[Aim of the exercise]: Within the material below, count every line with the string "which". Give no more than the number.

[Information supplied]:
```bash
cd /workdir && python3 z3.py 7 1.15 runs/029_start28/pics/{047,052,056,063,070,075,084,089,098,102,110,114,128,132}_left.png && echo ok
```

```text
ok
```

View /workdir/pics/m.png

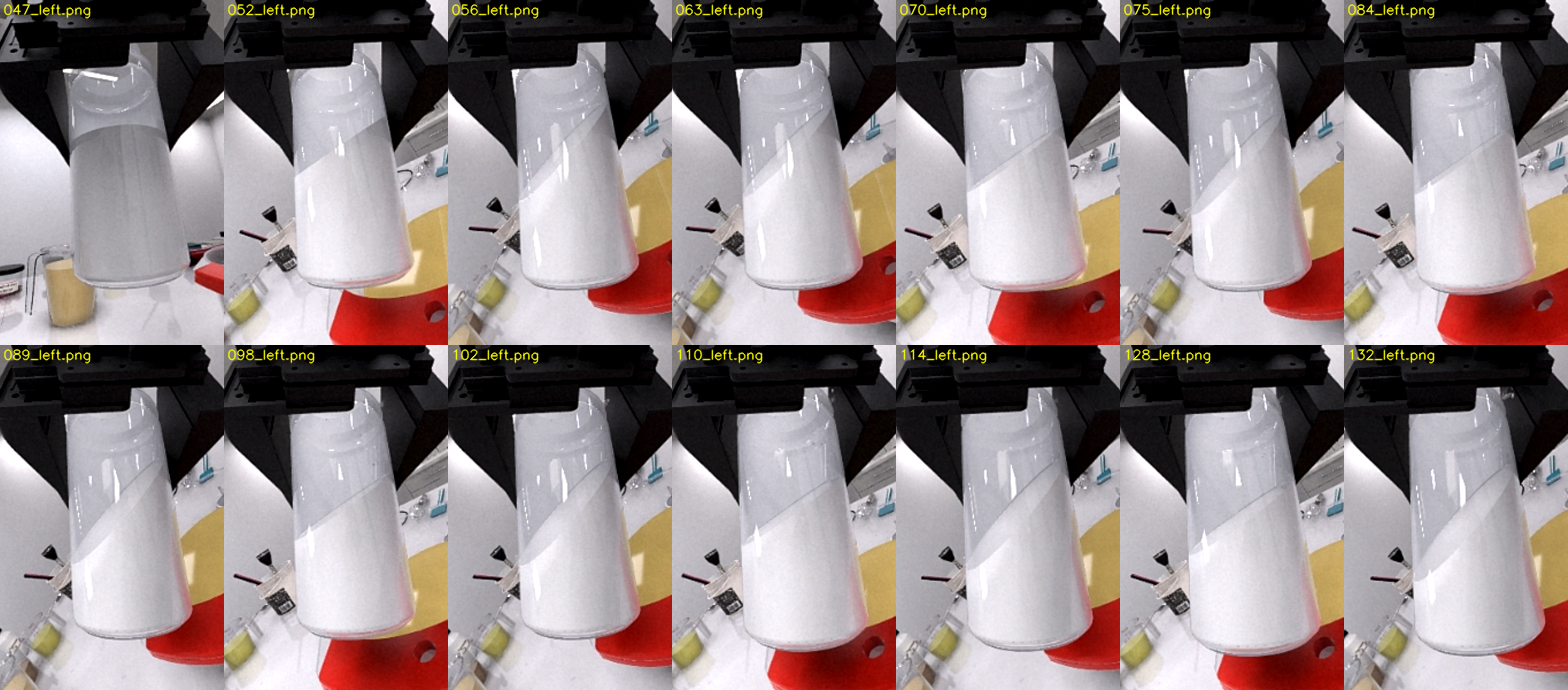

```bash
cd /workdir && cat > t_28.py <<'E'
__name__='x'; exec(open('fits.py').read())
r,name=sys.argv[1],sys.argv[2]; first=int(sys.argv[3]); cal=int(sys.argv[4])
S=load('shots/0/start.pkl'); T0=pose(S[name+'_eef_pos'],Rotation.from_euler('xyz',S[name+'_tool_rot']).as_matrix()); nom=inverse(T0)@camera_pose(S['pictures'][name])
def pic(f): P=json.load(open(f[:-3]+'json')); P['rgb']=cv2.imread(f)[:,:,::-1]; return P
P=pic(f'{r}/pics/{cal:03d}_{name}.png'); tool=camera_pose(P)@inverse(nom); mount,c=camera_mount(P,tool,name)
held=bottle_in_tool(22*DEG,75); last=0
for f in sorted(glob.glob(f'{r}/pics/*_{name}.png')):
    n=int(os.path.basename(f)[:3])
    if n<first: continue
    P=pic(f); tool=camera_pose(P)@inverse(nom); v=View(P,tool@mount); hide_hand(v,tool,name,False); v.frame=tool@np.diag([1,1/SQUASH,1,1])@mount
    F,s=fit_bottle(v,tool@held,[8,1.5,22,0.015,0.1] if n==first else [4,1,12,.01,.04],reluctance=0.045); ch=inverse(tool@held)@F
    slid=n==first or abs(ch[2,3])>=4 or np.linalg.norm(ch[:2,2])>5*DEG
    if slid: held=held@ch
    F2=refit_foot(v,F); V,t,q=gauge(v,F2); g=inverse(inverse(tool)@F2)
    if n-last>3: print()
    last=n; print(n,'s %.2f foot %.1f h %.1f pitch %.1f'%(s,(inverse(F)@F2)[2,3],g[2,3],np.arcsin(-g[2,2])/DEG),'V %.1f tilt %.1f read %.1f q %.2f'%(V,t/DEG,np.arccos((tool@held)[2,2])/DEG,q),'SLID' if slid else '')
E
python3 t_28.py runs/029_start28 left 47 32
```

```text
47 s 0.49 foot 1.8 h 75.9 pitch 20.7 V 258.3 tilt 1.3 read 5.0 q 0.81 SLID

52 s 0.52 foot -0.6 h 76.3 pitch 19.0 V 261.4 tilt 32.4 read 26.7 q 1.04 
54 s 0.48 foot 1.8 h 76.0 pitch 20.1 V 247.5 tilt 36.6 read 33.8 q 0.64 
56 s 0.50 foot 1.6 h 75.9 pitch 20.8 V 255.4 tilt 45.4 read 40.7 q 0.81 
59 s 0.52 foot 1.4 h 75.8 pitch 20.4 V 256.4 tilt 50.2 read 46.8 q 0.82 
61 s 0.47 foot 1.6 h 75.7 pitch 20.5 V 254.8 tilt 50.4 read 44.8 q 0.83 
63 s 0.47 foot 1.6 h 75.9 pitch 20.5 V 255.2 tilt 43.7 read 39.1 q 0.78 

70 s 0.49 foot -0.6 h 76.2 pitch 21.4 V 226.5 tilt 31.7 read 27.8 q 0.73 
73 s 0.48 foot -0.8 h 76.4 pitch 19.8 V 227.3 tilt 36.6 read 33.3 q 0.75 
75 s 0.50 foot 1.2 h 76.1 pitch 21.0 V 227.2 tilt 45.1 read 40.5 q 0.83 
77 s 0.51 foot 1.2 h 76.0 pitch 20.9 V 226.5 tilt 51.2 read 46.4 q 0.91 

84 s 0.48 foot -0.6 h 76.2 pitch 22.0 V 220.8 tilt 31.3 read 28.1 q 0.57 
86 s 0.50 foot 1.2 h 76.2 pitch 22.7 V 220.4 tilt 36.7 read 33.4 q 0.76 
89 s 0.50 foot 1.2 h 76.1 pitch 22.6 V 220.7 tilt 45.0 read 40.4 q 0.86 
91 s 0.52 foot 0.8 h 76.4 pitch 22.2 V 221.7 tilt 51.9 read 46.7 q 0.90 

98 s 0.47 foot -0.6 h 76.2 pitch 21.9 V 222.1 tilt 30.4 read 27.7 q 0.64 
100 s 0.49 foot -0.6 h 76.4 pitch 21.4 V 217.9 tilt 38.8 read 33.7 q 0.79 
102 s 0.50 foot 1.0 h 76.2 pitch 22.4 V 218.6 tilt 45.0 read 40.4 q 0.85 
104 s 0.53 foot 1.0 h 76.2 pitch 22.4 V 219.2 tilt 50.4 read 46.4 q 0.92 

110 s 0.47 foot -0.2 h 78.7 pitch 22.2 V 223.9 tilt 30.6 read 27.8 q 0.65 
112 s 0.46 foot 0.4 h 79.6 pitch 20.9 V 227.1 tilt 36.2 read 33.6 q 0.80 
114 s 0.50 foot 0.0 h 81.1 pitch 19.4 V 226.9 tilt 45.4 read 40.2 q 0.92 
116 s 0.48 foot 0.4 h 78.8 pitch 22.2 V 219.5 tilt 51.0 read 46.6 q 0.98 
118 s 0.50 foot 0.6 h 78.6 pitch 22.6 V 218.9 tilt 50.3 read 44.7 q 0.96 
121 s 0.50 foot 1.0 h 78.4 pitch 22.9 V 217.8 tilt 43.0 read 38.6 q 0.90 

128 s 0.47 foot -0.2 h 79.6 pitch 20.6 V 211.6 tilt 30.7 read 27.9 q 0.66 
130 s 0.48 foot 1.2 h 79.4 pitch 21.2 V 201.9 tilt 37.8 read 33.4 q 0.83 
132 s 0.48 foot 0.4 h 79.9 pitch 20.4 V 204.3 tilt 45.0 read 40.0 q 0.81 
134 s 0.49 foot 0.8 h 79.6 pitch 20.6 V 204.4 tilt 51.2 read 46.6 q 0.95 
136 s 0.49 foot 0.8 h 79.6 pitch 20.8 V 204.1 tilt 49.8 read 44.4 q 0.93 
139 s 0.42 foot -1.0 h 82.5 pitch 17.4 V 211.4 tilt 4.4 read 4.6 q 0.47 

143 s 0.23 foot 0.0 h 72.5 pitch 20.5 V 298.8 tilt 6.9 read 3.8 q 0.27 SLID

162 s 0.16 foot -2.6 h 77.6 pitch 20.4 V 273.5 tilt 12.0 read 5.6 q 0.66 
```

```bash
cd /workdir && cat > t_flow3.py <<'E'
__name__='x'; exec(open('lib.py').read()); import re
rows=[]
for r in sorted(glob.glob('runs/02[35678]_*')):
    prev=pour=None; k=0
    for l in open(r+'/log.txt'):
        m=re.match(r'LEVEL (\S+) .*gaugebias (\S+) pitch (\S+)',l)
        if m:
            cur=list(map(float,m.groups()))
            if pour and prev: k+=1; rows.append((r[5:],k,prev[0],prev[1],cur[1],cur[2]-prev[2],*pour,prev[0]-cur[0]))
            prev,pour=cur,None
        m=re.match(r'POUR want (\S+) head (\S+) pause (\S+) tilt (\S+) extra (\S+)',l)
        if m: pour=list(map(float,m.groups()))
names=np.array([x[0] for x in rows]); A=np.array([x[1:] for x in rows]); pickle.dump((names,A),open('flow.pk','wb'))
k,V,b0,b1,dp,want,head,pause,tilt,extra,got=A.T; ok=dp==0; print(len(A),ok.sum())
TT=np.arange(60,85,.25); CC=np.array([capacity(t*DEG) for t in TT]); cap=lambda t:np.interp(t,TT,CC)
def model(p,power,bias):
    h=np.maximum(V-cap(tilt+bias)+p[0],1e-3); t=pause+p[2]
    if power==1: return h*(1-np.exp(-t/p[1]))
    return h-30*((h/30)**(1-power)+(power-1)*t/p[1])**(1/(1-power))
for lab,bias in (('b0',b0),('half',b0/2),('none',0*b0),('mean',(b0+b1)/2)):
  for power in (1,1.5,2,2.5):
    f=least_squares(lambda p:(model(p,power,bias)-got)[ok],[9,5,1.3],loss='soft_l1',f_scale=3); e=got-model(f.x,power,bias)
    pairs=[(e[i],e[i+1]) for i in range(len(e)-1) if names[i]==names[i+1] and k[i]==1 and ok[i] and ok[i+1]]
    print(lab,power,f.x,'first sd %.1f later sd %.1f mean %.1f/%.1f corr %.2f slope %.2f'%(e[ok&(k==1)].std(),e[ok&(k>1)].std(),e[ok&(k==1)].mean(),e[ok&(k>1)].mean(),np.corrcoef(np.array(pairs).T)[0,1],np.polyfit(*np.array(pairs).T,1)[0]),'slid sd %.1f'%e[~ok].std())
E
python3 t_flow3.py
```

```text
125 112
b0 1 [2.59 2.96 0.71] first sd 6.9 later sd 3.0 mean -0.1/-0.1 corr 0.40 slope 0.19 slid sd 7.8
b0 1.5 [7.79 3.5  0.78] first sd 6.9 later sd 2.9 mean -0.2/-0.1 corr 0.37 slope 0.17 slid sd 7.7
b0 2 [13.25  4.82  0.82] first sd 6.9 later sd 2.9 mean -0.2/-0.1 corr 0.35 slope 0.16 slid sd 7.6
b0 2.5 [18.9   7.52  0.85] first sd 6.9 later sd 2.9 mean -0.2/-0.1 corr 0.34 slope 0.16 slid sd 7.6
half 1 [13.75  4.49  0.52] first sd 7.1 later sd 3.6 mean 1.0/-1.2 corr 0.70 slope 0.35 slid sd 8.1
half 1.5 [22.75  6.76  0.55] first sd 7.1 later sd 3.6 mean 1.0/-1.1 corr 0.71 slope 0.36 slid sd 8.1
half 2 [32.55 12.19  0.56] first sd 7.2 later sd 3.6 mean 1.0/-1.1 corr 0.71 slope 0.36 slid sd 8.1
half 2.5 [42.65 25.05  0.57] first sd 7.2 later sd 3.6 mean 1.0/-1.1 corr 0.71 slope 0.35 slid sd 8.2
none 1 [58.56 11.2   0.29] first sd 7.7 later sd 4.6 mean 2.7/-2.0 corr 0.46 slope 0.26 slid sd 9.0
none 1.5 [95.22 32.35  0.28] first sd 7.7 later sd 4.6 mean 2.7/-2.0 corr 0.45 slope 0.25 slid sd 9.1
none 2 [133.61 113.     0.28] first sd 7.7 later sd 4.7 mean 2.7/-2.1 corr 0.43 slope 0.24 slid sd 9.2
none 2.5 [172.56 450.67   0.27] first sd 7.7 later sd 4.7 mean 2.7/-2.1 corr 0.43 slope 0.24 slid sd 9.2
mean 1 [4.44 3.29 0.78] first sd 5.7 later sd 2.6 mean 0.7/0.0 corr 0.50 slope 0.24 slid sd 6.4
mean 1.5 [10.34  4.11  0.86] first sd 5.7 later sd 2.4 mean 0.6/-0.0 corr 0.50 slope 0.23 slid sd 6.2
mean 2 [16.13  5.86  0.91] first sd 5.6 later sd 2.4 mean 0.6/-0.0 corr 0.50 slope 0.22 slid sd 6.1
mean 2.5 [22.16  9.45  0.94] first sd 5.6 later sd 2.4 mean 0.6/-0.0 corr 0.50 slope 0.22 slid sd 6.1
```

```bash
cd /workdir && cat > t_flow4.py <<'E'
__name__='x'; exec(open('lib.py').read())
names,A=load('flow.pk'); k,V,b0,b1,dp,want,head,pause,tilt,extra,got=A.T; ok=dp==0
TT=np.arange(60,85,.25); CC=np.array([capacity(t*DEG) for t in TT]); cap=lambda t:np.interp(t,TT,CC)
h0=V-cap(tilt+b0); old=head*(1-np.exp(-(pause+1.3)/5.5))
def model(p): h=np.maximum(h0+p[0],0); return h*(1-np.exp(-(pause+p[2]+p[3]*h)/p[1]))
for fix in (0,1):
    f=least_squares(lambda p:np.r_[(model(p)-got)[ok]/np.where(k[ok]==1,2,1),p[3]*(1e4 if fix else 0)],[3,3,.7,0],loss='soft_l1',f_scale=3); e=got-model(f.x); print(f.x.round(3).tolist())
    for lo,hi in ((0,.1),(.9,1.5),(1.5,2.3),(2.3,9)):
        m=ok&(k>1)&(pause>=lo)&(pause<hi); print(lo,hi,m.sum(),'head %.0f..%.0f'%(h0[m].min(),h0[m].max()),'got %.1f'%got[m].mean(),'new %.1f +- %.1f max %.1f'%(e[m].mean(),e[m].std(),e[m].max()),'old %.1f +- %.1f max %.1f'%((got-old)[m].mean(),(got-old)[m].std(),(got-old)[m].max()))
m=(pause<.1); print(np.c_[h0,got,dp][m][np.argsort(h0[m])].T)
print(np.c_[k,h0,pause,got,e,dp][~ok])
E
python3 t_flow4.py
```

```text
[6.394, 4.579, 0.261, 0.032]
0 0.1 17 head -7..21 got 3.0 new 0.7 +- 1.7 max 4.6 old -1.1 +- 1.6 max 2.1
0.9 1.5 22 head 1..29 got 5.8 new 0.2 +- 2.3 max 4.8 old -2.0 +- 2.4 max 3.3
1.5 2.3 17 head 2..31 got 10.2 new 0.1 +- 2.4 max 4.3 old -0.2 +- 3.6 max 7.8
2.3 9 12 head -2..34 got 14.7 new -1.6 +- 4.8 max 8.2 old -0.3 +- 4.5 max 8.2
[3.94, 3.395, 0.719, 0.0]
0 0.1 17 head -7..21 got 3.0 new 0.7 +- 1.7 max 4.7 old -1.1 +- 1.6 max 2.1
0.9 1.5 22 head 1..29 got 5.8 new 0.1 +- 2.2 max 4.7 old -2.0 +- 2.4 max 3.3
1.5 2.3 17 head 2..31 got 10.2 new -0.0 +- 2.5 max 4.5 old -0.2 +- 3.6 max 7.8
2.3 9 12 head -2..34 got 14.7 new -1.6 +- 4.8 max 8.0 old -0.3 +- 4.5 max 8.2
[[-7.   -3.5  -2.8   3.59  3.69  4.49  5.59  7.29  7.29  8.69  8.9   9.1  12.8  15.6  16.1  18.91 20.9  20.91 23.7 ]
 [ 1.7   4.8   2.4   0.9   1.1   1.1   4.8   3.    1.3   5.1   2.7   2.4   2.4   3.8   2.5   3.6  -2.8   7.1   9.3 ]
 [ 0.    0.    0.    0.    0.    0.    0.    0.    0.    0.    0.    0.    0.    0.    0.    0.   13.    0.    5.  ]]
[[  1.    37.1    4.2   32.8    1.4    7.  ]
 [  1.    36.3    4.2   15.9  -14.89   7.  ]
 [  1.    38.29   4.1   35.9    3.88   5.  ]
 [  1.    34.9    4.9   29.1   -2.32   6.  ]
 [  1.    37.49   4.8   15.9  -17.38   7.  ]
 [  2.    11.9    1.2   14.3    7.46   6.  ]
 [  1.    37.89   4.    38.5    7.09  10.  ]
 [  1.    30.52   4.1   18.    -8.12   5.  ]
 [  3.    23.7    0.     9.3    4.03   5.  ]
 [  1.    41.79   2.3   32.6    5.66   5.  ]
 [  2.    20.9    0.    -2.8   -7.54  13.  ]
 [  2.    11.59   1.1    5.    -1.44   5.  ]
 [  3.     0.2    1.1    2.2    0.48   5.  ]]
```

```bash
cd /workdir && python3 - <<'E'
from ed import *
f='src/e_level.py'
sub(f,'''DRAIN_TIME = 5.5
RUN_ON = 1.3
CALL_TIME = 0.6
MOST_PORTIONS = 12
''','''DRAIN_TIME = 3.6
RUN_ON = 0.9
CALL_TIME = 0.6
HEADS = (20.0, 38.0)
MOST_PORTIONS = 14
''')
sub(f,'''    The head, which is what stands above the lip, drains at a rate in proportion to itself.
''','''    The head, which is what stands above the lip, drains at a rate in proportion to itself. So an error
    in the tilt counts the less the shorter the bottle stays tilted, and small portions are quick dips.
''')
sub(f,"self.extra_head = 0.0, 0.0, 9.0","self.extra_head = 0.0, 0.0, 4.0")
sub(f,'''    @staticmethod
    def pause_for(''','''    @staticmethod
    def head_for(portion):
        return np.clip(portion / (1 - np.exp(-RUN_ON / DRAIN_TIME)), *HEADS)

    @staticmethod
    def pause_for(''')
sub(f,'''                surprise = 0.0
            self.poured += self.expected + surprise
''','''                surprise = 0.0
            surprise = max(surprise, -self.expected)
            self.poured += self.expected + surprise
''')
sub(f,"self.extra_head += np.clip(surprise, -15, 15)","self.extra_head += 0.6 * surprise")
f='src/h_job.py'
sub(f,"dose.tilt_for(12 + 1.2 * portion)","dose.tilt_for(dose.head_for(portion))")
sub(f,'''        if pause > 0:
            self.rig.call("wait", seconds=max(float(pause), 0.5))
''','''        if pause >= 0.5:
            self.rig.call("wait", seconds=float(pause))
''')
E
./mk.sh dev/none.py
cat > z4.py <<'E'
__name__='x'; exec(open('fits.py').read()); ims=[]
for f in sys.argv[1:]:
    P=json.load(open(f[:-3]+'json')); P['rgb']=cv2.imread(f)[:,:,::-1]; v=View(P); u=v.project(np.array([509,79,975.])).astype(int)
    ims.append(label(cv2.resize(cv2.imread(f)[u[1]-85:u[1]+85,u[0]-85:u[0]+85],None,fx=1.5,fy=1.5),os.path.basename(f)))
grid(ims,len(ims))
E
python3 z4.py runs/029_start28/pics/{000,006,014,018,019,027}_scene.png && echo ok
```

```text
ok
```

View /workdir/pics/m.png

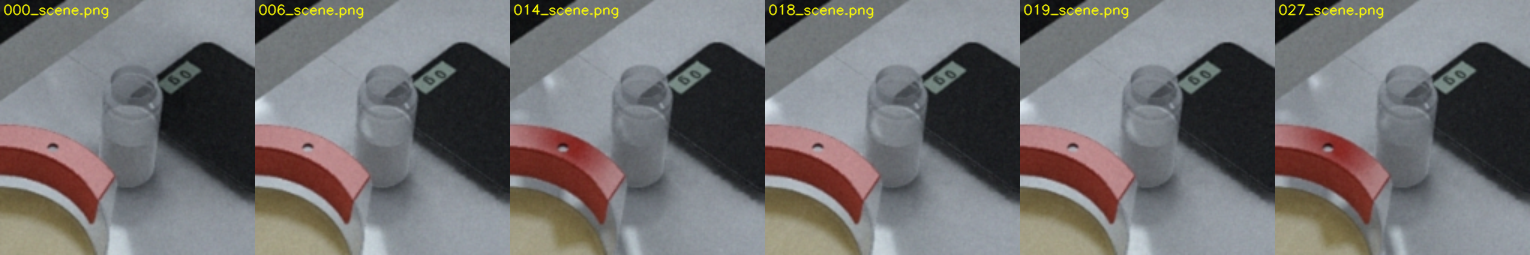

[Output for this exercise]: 2